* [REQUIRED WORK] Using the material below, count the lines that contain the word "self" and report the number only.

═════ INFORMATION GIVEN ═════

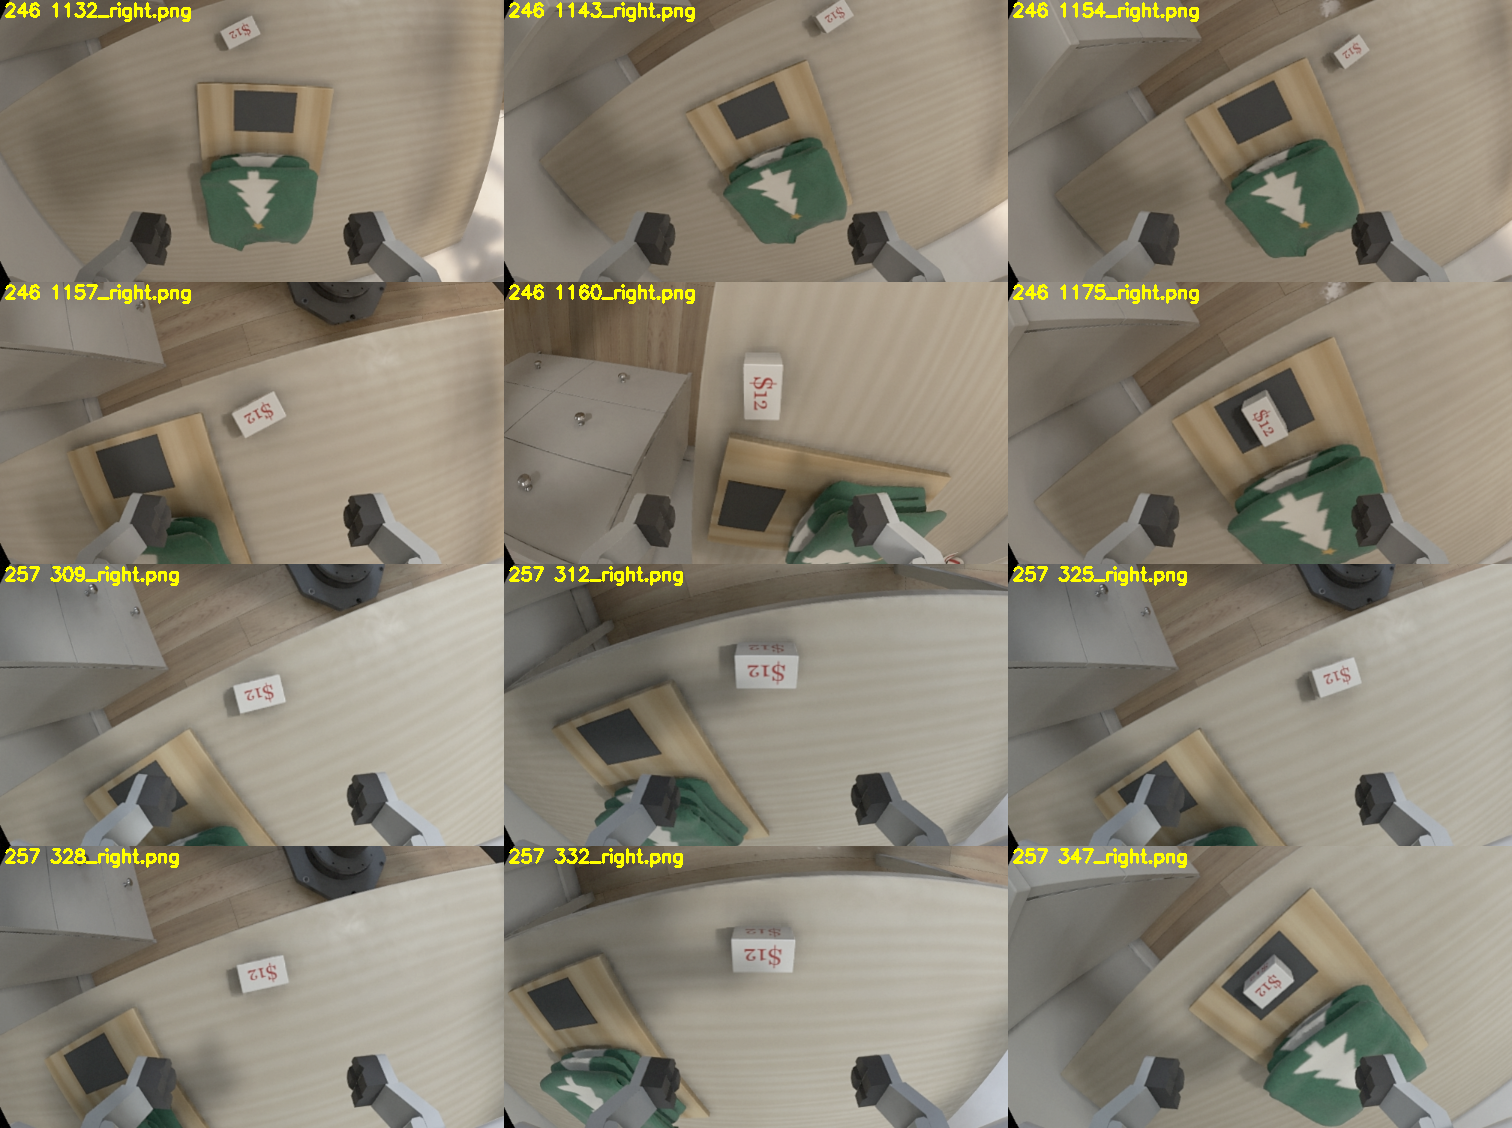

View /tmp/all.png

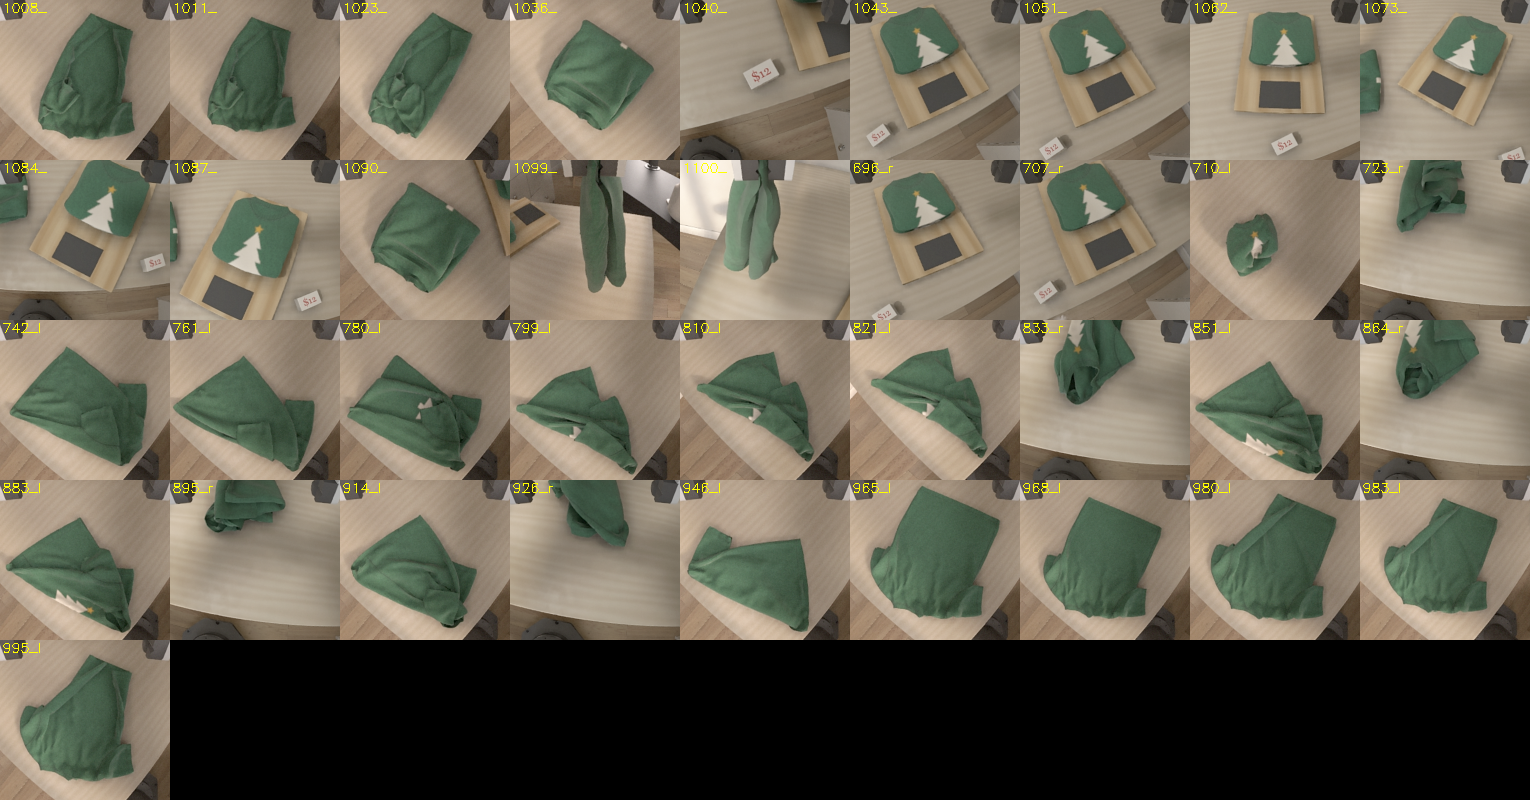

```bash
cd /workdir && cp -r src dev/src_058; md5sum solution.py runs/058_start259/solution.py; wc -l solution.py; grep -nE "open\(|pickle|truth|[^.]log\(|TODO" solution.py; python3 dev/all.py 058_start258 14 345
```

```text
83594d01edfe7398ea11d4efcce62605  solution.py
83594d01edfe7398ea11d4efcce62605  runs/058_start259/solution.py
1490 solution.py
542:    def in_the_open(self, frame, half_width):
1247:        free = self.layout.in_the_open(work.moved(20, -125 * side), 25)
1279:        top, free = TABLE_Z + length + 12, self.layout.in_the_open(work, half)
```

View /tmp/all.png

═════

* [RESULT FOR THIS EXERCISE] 3